The court found that the plaintiffs would not have been able to purchase their residence but for the efforts of Leepson and that $4000 was a fair fee for those services. “[T]he trial court has broad discretion in determining damages. . . . The determination of damages involves a question of fact that will not be overturned unless it is clearly erroneous.” (Internal quotation marks omitted.) Frillici v. Westport, 264 Conn. 266, 282, 823 A.2d 1172 (2003). Our courts have *371repeatedly held that the reasonableness of an award of attorney’s fees may be determined by the exercise of the trier’s own expert judgment. See Storm Associates, Inc. v. Baumgold, 186 Conn. 237, 246, 440 A.2d 306 (1982). Here, there was ample evidence to support the court’s findings. Accordingly, we conclude the court did not act improperly in issuing its award.
IV
The plaintiffs’ fourth claim is that the court improperly failed to award them punitive damages. They argue that punitive damages may be awarded in an action for deceit, which they assert is the essence of the breach of fiduciary duty claim on which they prevailed. We disagree.
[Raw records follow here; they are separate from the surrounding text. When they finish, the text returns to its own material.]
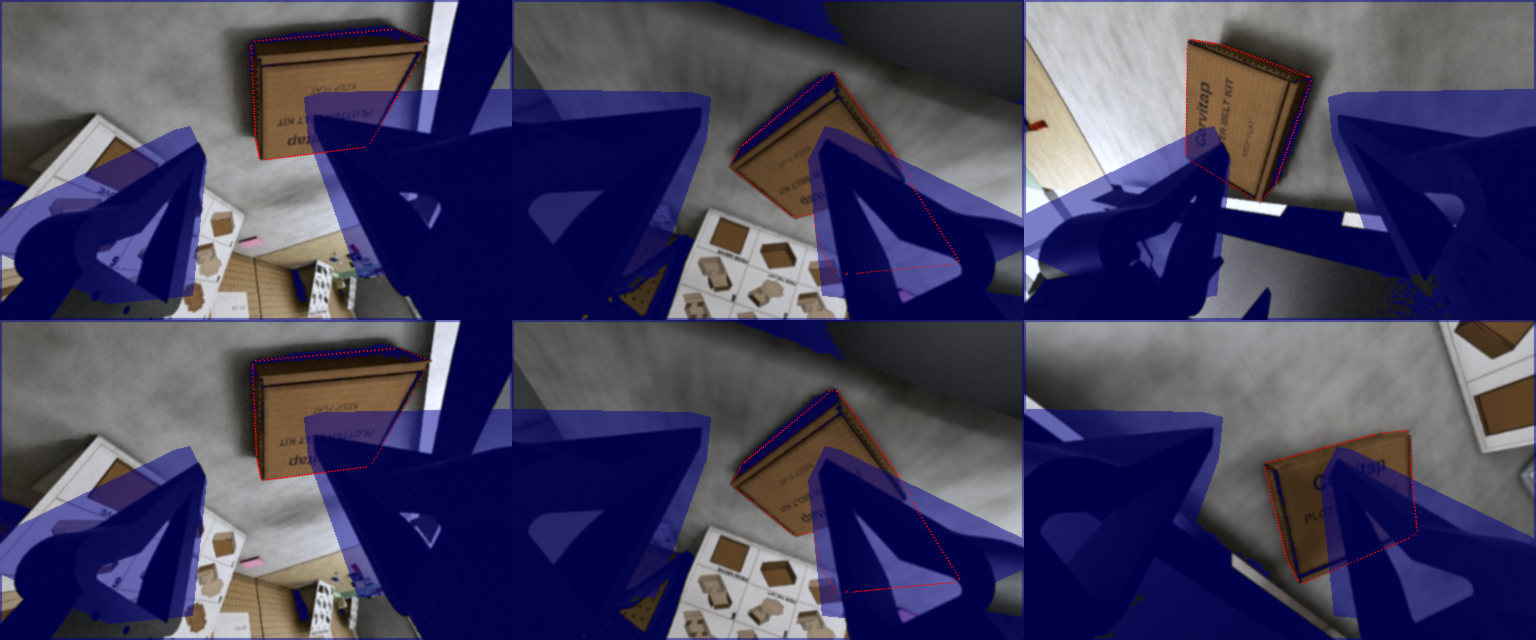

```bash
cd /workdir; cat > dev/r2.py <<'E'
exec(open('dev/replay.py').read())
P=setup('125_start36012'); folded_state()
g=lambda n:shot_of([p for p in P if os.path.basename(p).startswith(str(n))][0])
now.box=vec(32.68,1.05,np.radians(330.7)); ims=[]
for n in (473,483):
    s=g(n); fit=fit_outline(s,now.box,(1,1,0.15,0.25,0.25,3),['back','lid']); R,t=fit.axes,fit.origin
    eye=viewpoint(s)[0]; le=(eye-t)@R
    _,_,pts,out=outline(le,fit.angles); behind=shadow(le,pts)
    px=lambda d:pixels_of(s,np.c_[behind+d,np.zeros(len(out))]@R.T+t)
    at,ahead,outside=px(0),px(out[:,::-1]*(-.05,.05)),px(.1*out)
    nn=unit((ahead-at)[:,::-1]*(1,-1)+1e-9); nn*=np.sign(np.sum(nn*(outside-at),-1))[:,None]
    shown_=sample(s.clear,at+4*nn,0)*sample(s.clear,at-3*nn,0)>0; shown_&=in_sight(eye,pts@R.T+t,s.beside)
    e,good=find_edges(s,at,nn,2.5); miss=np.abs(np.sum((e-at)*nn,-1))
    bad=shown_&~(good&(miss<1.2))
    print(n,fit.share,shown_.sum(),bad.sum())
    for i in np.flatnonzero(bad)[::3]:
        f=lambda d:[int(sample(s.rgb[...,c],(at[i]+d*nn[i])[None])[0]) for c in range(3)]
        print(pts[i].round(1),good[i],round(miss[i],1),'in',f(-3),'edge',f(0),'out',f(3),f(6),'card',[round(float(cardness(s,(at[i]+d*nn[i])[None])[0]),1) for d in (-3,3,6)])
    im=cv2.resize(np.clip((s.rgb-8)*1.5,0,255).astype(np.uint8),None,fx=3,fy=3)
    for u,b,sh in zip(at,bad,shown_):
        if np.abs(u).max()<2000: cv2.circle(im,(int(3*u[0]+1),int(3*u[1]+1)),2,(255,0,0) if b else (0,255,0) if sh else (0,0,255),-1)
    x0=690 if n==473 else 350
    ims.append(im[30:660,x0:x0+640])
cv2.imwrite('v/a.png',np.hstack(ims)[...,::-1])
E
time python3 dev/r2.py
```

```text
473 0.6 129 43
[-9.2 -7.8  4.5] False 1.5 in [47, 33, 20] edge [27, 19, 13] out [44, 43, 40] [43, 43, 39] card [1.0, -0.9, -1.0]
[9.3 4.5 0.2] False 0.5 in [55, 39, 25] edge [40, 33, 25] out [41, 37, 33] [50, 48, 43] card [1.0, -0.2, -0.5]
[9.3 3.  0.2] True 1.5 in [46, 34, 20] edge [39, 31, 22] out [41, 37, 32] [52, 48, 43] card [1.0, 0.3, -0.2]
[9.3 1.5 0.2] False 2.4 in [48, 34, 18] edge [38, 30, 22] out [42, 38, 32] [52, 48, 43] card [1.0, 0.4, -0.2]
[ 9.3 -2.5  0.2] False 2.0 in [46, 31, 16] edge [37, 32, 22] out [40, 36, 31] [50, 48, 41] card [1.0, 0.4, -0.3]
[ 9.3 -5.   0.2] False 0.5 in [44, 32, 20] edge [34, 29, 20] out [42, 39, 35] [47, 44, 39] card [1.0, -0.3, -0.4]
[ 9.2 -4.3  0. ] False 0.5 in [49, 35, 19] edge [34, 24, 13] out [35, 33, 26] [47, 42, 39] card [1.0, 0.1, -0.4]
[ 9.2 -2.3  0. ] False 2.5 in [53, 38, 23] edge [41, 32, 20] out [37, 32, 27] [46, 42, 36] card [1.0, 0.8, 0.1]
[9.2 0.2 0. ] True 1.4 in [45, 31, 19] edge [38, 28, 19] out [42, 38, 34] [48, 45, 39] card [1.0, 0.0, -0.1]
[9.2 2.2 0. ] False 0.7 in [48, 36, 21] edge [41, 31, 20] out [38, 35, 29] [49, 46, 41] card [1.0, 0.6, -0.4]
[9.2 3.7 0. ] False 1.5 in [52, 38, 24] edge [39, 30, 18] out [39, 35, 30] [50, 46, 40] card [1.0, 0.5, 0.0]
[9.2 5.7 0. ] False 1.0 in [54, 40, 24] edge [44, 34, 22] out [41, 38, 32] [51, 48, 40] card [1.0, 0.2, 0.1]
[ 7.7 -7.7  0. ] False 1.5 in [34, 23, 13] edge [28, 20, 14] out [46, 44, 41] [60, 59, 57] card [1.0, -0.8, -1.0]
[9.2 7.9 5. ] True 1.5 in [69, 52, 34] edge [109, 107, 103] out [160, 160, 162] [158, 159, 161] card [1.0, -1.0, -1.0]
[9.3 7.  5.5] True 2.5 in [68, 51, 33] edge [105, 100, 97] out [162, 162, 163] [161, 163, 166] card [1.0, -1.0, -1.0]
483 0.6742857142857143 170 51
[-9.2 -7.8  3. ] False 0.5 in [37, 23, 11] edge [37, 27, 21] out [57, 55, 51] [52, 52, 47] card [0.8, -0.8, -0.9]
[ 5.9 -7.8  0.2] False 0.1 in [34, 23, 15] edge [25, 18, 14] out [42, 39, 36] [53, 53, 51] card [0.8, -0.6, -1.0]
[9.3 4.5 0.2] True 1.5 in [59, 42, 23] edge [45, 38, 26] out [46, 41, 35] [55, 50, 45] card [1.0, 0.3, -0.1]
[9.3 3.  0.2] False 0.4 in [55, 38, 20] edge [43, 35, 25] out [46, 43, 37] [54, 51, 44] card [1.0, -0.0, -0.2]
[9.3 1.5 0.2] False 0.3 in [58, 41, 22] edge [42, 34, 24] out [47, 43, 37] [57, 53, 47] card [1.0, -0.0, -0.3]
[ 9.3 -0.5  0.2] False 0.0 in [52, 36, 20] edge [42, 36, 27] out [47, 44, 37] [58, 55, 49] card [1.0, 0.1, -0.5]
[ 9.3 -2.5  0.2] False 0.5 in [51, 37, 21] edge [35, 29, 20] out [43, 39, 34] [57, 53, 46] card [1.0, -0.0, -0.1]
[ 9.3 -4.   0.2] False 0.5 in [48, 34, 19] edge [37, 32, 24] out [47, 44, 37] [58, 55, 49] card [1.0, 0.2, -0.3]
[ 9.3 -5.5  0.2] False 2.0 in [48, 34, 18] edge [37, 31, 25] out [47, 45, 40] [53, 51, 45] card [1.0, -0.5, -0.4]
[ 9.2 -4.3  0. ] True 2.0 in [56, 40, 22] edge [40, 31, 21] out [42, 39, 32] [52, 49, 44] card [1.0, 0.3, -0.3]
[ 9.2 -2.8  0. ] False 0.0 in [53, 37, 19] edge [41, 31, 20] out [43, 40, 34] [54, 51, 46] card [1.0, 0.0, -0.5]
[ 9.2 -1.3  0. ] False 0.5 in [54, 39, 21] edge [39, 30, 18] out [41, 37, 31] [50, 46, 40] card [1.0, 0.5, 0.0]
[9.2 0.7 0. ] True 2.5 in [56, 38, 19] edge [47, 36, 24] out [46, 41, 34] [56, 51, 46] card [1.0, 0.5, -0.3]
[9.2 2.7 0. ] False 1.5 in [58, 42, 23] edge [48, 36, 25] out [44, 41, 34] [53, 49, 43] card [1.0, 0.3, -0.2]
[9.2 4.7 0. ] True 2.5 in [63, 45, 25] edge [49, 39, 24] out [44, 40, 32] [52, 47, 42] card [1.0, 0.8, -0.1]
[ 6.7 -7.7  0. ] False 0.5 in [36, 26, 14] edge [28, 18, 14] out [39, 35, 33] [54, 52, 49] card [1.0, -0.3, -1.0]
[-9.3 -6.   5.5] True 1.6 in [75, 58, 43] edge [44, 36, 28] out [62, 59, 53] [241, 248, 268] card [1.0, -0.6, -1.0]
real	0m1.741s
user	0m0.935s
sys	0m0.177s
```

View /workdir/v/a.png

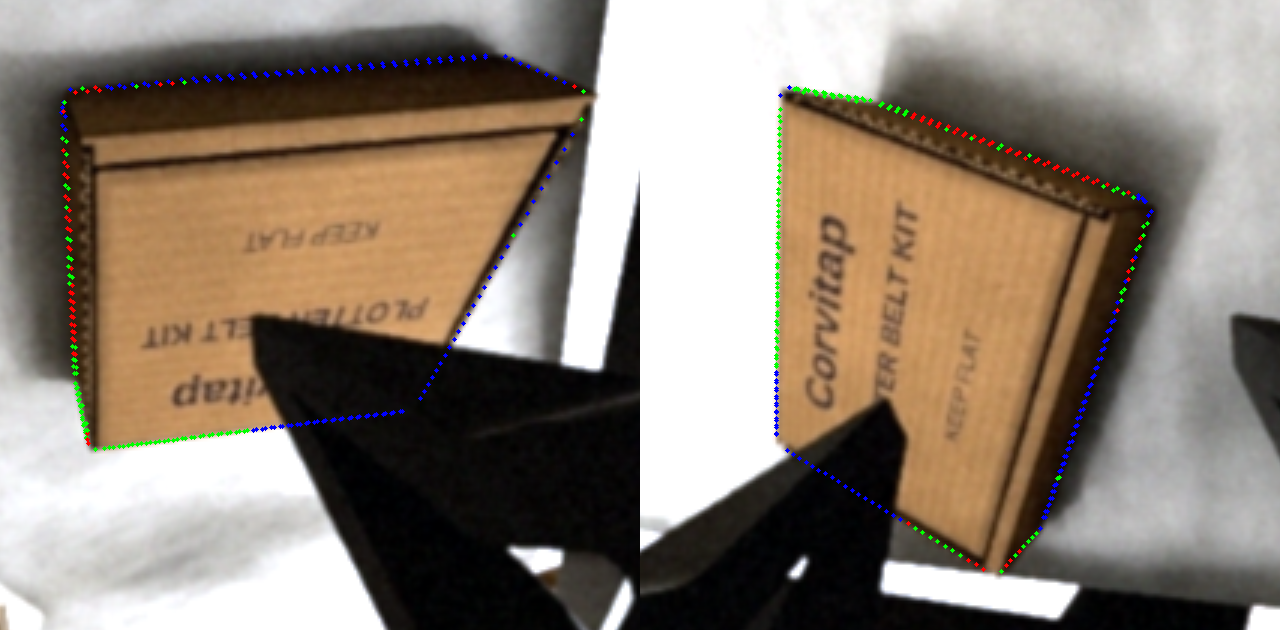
The plaintiffs cite no statutory authority for an award of punitive damages stemming from a breach of fiduciary duty action. We therefore must determine whether punitive damages were available to the plaintiffs in a common-law tort claim. “As a general matter, [pjunitive damages, applying the rule in this state as to torts, are awarded when the evidence shows a reckless indifference to the rights of others or an intentional and wanton violation of those rights.” (Internal quotation marks omitted.) Luciani v. Stop & Shop Cos., 15 Conn. App. 407, 413, 544 A.2d 1238, cert. denied, 209 Conn. 809, 548 A.2d 437 (1988). “Whether the defendant acted recklessly is a question of fact subject to the clearly erroneous standard of review.” Franc v. Bethel Holding Co., 73 Conn. App. 114, 138, 807 A.2d 519, cert. granted on other grounds, 262 Conn. 923, 812 A.2d 864 (2002). Here, the court specifically found that there was no evidence that the defendant’s conduct was reckless. That conclusion is supported by our review of the record, and, therefore, is not clearly erroneous.
*372V
The plaintiffs’ final claim is that the court improperly failed to award attorney’s fees in accordance with § 52-251a. We disagree.
Section 52-251aprovides: “Whenever the plaintiff prevails in a small claims matter which was transferred to the regular docket in the Superior Court on the motion of the defendant, the court may allow to the plaintiff his costs, together with reasonable attorney’s fees to be taxed by the court.” In this case, the plaintiffs did prevail on a portion of their claim, and the court did, in fact, award them costs. There is no evidence in the record that the plaintiffs incurred any attorney’s fees. Pro se litigants are not entitled to attorney’s fees. See Jones v. Ippoliti, 52 Conn. App. 199, 212, 727 A.2d 713 (1999).
The judgment is affirmed.
There was no finding by the court of any violation of the Rules of Professional Conduct by the defendant.